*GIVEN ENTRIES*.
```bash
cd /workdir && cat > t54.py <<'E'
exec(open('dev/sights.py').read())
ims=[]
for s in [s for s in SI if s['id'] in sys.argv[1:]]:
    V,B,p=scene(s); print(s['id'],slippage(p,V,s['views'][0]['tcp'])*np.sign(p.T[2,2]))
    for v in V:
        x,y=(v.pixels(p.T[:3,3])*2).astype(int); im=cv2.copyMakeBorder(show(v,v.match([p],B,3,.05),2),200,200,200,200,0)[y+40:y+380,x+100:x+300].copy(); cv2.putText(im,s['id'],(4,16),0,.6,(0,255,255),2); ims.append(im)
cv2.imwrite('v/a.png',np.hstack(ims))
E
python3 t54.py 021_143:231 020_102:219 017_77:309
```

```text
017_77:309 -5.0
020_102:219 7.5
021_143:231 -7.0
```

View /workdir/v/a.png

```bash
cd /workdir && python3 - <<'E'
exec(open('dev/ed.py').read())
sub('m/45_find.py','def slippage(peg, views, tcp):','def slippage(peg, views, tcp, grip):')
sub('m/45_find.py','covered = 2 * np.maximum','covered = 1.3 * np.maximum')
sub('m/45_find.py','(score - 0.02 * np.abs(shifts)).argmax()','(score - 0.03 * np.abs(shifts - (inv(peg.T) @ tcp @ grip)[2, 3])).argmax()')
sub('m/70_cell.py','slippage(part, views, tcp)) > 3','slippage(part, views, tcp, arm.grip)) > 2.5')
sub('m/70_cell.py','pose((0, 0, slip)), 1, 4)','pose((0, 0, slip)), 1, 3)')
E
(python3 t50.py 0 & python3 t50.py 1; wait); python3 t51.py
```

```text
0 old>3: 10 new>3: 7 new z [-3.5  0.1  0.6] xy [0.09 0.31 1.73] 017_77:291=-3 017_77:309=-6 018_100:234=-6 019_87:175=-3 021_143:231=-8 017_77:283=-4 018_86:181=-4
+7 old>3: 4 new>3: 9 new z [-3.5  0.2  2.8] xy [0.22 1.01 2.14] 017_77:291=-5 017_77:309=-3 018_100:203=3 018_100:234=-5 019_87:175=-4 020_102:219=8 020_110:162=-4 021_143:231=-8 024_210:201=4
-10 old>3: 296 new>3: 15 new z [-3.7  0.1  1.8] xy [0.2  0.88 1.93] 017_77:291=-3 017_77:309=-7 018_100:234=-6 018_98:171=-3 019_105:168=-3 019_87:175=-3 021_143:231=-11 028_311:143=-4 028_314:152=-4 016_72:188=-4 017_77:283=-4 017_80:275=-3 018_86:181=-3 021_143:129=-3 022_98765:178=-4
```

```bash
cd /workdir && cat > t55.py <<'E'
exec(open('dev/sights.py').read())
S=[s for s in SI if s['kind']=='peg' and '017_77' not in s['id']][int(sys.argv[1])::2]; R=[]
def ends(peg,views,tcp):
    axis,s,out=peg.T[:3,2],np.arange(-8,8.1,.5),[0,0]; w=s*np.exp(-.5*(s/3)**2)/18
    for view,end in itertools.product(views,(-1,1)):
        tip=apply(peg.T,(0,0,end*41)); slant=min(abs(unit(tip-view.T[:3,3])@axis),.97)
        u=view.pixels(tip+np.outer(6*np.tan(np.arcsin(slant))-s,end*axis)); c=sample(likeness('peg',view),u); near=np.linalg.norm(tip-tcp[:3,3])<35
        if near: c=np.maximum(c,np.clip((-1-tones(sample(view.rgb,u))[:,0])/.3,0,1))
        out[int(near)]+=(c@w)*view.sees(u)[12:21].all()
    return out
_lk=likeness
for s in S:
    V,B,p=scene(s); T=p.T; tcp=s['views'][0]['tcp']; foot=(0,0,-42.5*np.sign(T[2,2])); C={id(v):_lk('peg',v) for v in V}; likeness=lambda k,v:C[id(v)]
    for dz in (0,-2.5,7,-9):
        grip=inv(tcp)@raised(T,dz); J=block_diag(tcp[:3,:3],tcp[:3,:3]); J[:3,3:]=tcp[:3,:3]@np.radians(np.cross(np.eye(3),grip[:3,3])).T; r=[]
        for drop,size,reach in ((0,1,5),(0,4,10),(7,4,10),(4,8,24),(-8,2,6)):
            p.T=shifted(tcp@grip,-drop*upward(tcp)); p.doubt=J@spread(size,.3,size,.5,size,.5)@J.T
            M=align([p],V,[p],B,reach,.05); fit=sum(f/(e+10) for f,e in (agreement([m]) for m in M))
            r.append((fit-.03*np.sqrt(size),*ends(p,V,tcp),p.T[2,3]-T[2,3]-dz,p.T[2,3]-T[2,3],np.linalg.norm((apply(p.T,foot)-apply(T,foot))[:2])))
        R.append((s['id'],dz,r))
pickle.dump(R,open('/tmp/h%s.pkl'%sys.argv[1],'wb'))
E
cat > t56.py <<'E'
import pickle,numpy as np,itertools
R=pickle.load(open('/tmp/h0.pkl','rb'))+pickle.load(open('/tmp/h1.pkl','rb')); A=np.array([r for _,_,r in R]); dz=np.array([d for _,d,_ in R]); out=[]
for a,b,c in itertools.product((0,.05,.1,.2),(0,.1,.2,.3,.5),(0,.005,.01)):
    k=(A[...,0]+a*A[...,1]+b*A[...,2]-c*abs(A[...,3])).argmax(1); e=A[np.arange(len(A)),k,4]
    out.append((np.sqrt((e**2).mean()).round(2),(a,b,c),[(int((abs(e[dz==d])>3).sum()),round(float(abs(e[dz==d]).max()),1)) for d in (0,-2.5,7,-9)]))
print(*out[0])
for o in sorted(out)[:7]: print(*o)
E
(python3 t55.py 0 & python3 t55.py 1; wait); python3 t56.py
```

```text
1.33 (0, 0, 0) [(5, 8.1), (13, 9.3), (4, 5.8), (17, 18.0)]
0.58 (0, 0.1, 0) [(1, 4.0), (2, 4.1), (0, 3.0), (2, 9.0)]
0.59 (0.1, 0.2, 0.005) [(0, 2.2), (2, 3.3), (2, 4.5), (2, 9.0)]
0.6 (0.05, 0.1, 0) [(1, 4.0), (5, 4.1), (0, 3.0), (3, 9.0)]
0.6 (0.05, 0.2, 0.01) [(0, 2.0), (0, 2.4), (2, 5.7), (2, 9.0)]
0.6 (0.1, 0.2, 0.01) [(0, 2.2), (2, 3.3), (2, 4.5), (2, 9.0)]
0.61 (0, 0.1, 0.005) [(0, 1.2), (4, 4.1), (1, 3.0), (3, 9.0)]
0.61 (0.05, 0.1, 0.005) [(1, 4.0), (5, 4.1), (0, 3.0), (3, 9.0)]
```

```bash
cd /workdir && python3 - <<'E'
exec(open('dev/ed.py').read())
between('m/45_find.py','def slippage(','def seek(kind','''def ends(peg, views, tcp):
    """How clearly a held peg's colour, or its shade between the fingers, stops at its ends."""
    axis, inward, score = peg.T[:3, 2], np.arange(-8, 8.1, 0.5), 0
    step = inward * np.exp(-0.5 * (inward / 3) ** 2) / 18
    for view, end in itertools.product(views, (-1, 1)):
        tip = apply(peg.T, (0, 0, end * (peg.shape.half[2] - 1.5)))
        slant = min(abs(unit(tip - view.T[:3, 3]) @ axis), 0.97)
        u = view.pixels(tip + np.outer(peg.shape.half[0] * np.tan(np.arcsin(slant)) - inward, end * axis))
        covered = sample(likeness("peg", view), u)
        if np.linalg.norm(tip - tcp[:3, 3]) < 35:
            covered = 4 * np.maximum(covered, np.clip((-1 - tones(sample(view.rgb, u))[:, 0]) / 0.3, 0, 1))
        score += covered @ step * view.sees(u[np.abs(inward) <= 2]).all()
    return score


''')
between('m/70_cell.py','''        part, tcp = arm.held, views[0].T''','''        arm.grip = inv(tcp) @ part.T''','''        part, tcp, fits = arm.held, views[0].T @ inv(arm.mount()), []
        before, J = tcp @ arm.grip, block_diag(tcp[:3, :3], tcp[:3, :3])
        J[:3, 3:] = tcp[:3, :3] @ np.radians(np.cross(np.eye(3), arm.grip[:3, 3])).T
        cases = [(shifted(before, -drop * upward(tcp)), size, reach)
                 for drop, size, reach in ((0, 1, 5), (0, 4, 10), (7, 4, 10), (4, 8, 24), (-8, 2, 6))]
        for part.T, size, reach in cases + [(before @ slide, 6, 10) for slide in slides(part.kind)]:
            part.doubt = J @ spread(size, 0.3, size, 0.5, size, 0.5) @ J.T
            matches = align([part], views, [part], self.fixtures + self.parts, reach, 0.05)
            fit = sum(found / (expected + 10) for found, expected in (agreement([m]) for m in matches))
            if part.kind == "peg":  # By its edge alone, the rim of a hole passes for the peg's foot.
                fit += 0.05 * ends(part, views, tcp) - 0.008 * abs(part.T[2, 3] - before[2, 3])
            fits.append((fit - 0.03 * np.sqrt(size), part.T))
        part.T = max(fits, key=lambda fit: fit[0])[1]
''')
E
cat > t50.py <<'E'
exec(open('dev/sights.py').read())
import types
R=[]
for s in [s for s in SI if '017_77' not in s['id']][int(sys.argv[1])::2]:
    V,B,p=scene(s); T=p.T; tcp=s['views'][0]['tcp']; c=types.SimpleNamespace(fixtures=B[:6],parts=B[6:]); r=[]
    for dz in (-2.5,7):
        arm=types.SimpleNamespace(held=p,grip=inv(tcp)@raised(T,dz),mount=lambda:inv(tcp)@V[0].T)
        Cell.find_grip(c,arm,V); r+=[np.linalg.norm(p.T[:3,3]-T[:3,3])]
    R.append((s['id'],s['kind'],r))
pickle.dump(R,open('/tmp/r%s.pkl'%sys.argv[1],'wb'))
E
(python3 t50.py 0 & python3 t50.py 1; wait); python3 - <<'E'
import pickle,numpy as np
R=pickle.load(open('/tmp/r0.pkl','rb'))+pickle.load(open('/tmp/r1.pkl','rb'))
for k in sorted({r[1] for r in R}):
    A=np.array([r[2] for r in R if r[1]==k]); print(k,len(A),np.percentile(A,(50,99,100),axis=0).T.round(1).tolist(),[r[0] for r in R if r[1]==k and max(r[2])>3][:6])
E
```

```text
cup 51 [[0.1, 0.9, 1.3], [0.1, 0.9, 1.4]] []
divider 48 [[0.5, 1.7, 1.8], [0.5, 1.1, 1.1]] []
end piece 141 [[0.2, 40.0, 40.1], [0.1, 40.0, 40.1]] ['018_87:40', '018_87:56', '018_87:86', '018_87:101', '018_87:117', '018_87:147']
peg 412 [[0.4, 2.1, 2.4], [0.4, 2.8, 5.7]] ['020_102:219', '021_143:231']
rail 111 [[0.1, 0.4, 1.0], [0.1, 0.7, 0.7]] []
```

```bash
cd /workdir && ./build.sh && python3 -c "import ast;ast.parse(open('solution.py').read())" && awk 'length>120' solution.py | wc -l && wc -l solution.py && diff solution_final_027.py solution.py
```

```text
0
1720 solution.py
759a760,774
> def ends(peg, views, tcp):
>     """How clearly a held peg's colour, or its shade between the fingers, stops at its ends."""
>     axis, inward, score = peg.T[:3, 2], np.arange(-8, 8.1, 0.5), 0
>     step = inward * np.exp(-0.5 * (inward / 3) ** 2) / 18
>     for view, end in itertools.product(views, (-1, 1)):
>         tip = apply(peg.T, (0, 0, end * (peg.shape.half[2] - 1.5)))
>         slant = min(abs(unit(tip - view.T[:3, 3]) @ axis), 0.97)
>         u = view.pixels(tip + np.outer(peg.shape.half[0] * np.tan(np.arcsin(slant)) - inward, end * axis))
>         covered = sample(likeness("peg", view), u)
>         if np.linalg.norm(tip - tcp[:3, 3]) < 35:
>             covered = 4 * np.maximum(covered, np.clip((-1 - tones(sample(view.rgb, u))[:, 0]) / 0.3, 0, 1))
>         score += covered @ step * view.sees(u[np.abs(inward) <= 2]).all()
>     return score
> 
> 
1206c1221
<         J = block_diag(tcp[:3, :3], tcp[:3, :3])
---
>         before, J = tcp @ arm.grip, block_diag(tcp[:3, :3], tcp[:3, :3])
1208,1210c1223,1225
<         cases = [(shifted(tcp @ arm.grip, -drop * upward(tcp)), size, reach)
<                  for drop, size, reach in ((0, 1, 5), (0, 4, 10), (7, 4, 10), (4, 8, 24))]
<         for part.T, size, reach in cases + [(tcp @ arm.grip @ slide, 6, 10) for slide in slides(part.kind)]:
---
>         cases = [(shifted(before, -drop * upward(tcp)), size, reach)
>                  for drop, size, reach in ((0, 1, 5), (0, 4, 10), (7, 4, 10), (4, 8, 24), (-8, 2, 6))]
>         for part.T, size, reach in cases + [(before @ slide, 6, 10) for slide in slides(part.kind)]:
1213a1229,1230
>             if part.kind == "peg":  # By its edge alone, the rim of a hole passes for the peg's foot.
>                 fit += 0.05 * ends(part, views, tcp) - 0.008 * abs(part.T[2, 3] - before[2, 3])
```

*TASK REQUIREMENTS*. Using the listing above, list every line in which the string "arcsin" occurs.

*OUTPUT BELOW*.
        u=view.pixels(tip+np.outer(6*np.tan(np.arcsin(slant))-s,end*axis)); c=sample(likeness('peg',view),u); near=np.linalg.norm(tip-tcp[:3,3])<35
        u = view.pixels(tip + np.outer(peg.shape.half[0] * np.tan(np.arcsin(slant)) - inward, end * axis))
>         u = view.pixels(tip + np.outer(peg.shape.half[0] * np.tan(np.arcsin(slant)) - inward, end * axis))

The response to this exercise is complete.